Adam Wade didn’t get into storytelling for the glory. When he started out, there were no quiet salons full of attentive audiences, no podcasts or radio programs devoted to the introspective genre. And he didn’t get on stage because he’s a natural performer — he’s nervous, always has been, and it still shows. “Growing up, most people wanted to be baseball players or firemen. For me, I guess I just wanted to connect with people,” says Wade, 37. “After years of being a geek in high school, then going to a small college with these frat guys, no one was paying attention to me. And it’s not like I wanted to get the girl — I just thought that I might have something to offer, and that there were probably people out there like me.”

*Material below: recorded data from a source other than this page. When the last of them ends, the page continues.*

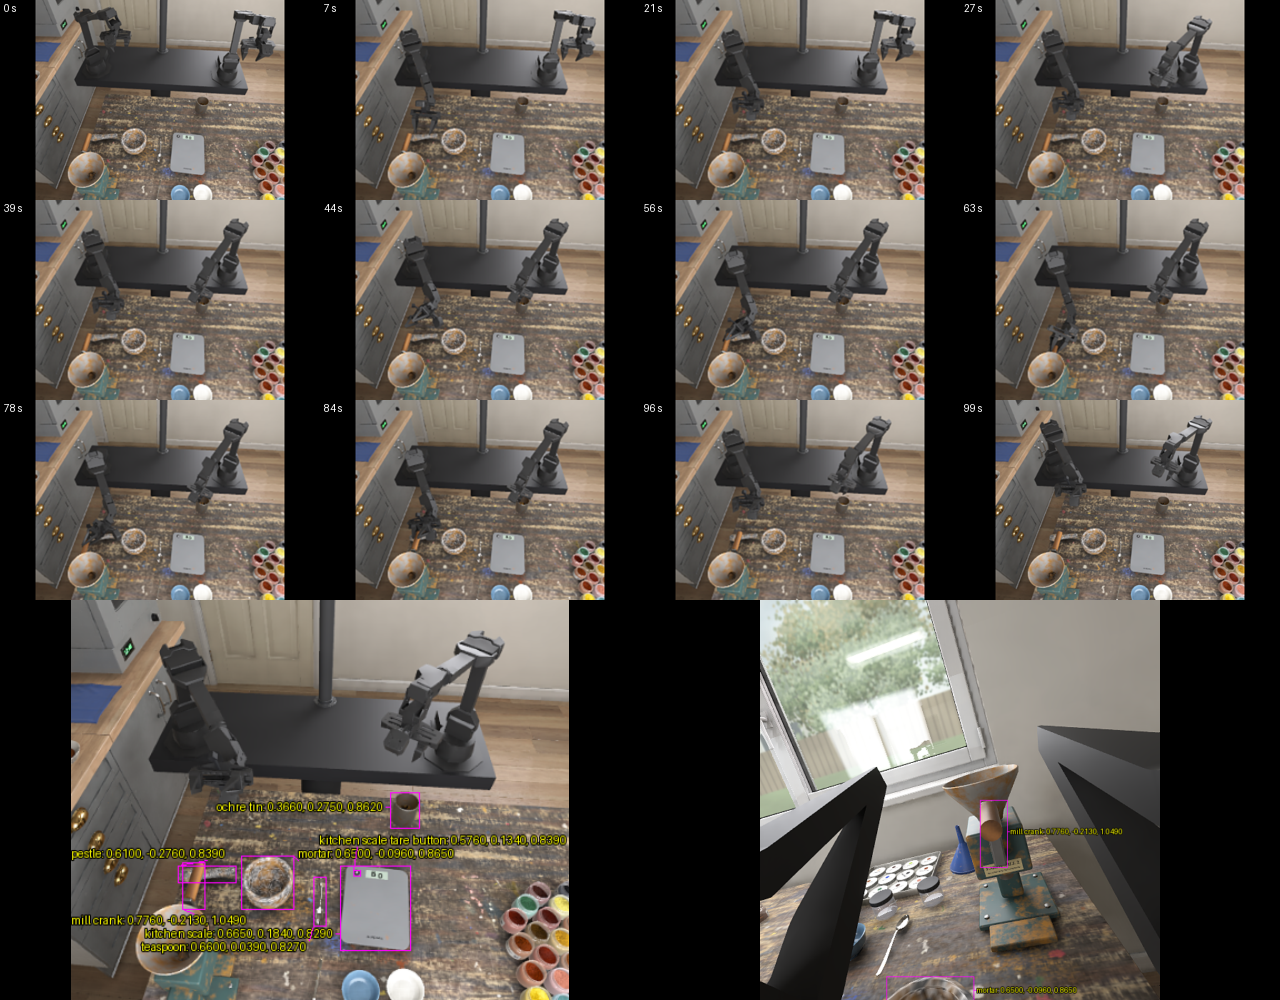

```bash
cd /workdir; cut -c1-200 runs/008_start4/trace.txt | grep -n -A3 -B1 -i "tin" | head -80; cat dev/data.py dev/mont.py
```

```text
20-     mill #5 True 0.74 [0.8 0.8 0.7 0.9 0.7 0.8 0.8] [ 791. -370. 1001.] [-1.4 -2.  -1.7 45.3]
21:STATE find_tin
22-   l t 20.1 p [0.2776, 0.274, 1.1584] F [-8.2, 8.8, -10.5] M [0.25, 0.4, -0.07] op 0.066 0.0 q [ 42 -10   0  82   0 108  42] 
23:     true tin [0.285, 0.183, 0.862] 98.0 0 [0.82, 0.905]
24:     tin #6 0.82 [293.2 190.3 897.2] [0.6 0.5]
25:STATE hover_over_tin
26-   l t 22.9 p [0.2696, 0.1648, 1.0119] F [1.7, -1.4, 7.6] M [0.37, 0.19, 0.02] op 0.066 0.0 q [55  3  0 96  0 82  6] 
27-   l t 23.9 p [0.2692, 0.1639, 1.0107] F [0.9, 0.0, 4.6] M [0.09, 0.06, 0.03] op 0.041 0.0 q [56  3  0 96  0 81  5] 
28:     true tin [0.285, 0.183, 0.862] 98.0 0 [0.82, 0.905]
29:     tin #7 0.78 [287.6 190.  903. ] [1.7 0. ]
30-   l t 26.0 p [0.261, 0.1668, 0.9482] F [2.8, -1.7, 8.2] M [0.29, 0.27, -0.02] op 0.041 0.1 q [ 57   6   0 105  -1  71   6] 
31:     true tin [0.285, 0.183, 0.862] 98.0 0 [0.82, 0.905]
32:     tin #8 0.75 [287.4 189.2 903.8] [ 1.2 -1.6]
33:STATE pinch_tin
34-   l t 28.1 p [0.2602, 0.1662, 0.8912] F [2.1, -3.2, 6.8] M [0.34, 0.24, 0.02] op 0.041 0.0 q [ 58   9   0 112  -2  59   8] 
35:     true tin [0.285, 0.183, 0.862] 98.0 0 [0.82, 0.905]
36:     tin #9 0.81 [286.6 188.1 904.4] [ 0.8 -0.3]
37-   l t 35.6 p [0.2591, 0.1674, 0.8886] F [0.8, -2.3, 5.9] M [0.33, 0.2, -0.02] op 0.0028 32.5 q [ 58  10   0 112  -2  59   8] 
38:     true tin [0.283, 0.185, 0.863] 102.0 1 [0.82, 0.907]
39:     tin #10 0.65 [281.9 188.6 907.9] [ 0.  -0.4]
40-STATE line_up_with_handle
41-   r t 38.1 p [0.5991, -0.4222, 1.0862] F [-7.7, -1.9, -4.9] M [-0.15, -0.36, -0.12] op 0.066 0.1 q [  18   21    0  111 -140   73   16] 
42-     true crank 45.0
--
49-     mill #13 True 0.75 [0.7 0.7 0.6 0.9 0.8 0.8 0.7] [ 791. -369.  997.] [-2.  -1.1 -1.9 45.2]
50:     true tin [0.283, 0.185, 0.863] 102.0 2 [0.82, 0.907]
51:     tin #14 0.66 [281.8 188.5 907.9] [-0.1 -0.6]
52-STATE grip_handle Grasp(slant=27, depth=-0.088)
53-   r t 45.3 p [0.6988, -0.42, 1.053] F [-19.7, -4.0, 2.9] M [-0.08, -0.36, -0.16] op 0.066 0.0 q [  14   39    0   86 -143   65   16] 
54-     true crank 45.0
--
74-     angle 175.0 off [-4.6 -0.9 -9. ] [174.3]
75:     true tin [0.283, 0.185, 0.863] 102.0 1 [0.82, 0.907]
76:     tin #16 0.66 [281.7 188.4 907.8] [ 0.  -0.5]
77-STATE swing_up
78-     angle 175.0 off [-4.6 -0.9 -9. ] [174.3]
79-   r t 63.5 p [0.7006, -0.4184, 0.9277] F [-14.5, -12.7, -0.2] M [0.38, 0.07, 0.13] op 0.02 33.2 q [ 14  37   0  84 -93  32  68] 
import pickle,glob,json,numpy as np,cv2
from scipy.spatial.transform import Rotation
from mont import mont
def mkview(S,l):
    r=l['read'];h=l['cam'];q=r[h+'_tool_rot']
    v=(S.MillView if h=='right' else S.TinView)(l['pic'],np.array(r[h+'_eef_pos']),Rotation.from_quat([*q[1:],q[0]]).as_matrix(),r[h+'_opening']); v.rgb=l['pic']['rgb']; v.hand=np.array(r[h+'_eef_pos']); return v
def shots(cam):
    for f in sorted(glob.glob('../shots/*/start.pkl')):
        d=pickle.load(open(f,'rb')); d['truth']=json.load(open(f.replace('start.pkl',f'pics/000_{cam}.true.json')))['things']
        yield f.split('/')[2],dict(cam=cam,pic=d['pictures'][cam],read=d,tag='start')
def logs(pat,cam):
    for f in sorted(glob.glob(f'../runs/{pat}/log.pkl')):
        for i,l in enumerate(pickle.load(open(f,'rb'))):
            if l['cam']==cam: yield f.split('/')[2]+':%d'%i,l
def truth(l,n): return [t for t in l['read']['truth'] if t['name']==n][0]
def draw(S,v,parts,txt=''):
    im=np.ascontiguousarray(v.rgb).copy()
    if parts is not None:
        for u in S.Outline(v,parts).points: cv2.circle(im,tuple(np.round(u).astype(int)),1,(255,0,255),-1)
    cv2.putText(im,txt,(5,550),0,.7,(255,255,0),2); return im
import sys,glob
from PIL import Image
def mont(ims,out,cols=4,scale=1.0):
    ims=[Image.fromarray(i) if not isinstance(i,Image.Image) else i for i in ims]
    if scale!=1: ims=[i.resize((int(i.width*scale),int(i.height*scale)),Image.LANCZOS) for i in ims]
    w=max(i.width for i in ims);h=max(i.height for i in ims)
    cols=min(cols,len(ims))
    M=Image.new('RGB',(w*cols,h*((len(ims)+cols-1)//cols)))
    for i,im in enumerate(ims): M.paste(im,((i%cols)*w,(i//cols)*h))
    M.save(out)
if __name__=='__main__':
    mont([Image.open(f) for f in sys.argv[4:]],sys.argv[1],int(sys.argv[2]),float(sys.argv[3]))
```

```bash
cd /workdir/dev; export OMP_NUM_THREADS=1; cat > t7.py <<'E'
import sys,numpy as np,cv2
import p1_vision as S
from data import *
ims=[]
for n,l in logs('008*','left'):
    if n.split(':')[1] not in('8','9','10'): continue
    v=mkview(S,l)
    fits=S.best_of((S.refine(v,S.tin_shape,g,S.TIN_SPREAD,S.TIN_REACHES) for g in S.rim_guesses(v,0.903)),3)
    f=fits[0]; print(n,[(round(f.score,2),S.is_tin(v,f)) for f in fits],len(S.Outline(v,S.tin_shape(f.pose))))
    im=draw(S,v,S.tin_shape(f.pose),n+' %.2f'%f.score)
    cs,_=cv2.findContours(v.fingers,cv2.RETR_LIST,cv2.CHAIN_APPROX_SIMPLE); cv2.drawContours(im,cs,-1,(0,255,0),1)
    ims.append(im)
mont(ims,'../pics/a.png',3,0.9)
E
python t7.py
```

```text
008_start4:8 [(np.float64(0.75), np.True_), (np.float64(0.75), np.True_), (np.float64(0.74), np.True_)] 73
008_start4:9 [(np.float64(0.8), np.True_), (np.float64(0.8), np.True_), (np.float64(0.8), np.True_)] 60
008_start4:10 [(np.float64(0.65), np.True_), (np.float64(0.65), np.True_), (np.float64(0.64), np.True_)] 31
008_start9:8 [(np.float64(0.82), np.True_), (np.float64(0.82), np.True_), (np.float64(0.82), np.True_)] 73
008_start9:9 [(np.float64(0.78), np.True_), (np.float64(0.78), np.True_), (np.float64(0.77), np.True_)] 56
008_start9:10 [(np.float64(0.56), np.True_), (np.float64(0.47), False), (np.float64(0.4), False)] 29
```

It turns out that there were plenty. Endearingly awkward and artfully honest, his tales of growing up in New Hampshire and navigating adulthood in New York City with slightly more finesse have a universal, familiar appeal. Instinctively, you want to root for this guy — you want him to get the girl, you want him to get whatever else it is he’s after — and if you’re feeling particularly generous toward yourself, you’ll recognize something in his wise but wide-eyed charm.
“The thing that works for me is being me up there,” says Wade, a regular winner at NYC’s The Moth Story Slam. “There have been nights that I’ve done very well with an audience, and then post-mortem on the subway I think, OK, well it wasn’t me — and it doesn’t feel very satisfying.”
After selling out two First Person Arts Festival performances last year, Wade is back in Philly this weekend with “The Adam Wade Family Hour.” Like his previous shows, it mixes the laugh-out-loud with more subtle moments. “A lot of my stories end sad, and I used to really wonder, should I be getting big laughs?” admits Wade. “There’s just so much thrown at people, so much entertainment stimuli, but sometimes they’ll remember this guy with the glasses, and his story, and for me this means it’s working — it’s the ultimate compliment.”